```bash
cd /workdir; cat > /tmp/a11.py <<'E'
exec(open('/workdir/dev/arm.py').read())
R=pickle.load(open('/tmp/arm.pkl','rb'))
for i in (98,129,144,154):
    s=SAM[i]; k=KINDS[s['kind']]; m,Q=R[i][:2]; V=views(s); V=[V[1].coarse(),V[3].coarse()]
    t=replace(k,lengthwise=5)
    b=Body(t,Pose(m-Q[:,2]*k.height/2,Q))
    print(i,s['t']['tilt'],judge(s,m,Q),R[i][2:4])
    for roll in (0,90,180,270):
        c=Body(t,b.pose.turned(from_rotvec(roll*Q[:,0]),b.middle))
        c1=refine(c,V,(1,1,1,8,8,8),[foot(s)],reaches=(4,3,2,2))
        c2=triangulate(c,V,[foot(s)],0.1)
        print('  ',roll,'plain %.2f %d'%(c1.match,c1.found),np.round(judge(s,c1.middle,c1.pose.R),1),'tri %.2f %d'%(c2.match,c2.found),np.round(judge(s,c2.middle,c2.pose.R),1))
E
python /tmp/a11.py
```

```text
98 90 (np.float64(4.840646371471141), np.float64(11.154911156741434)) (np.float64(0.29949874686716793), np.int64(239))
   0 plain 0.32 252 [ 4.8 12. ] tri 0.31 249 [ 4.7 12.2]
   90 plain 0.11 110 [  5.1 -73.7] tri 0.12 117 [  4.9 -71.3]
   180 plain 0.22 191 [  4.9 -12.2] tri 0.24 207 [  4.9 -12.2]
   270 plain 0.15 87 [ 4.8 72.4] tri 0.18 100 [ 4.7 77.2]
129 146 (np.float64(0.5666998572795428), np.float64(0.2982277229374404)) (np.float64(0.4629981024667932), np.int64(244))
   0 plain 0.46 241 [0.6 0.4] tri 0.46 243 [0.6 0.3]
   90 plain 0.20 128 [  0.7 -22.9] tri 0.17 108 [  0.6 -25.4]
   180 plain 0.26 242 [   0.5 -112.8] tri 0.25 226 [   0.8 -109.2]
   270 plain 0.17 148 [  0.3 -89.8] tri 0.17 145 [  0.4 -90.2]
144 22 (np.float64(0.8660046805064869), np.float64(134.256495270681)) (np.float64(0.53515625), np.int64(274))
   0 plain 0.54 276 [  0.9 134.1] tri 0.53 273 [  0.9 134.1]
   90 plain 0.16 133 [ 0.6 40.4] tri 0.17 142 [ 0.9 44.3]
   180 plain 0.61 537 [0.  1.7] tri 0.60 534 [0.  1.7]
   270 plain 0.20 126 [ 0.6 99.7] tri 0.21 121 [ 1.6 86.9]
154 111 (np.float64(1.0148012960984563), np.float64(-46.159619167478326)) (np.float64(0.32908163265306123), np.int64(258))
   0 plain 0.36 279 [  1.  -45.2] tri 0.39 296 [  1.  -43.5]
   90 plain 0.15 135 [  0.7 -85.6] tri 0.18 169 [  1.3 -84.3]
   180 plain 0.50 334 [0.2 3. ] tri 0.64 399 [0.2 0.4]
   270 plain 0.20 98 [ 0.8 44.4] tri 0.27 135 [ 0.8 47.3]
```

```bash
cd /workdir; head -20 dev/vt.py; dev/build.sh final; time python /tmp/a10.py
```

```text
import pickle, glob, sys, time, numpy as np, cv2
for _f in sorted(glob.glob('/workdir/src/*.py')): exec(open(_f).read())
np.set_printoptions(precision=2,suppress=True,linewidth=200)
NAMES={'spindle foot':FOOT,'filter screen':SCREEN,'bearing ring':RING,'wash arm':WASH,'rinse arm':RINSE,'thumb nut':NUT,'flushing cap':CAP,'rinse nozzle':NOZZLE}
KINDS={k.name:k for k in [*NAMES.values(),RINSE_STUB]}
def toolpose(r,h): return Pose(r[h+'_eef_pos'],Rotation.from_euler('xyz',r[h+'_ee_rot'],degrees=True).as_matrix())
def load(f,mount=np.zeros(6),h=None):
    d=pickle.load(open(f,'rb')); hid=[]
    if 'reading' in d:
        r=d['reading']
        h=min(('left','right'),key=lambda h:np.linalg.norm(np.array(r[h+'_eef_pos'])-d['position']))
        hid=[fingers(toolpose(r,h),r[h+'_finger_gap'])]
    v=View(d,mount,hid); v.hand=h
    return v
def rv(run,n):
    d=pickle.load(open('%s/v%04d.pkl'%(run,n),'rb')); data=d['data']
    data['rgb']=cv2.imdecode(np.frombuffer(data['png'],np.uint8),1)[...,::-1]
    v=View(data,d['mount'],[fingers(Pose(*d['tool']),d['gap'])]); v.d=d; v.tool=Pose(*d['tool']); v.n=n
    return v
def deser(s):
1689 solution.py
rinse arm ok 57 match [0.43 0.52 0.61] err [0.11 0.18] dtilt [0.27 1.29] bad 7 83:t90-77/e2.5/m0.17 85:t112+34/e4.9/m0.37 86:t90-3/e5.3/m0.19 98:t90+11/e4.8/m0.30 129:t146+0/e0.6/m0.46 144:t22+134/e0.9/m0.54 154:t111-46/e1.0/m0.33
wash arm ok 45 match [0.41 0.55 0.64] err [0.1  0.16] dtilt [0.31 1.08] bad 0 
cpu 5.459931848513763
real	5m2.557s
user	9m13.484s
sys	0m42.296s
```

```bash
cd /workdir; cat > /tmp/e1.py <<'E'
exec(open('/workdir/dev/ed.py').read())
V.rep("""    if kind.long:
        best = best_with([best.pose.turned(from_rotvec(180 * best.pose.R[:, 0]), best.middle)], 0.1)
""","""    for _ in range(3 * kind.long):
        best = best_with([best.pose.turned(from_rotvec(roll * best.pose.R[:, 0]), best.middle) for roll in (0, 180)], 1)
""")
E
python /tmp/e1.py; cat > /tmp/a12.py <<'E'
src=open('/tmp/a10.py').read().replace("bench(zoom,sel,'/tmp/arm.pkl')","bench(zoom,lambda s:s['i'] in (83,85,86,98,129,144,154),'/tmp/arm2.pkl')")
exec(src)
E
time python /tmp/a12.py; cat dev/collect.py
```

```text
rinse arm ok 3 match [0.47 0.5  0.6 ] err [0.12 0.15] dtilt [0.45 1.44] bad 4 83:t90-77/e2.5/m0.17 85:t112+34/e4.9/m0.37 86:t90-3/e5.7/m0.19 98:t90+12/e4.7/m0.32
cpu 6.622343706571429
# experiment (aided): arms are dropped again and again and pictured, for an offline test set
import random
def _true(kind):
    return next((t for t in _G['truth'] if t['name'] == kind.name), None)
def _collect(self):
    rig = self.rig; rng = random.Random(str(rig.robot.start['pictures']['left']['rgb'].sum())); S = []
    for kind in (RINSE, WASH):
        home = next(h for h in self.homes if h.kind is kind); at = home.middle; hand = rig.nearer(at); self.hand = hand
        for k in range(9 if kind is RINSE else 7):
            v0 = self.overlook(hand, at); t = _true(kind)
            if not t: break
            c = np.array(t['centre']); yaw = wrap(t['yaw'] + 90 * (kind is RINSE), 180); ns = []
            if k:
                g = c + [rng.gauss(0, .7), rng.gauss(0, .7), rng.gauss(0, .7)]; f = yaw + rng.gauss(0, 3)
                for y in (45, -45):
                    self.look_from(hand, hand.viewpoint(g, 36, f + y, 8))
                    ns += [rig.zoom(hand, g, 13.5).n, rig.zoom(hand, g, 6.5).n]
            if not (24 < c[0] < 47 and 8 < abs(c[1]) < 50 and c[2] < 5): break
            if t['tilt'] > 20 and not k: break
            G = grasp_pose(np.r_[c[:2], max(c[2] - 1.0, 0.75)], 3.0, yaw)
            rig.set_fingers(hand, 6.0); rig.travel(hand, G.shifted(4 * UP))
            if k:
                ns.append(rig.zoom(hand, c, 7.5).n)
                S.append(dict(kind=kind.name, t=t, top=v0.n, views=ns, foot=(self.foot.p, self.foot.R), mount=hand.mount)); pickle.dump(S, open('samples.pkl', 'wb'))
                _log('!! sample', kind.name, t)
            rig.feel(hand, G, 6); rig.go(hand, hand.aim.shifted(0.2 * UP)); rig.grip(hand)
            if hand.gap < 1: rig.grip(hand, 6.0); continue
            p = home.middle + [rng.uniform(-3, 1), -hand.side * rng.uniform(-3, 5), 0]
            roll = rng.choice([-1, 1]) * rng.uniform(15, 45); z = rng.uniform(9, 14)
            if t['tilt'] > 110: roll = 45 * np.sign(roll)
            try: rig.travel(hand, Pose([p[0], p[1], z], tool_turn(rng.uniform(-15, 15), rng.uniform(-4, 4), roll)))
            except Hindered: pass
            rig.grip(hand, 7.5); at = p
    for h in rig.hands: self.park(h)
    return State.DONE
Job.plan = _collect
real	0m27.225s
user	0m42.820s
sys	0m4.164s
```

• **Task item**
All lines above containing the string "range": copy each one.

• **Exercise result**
""","""    for _ in range(3 * kind.long):
        for k in range(9 if kind is RINSE else 7):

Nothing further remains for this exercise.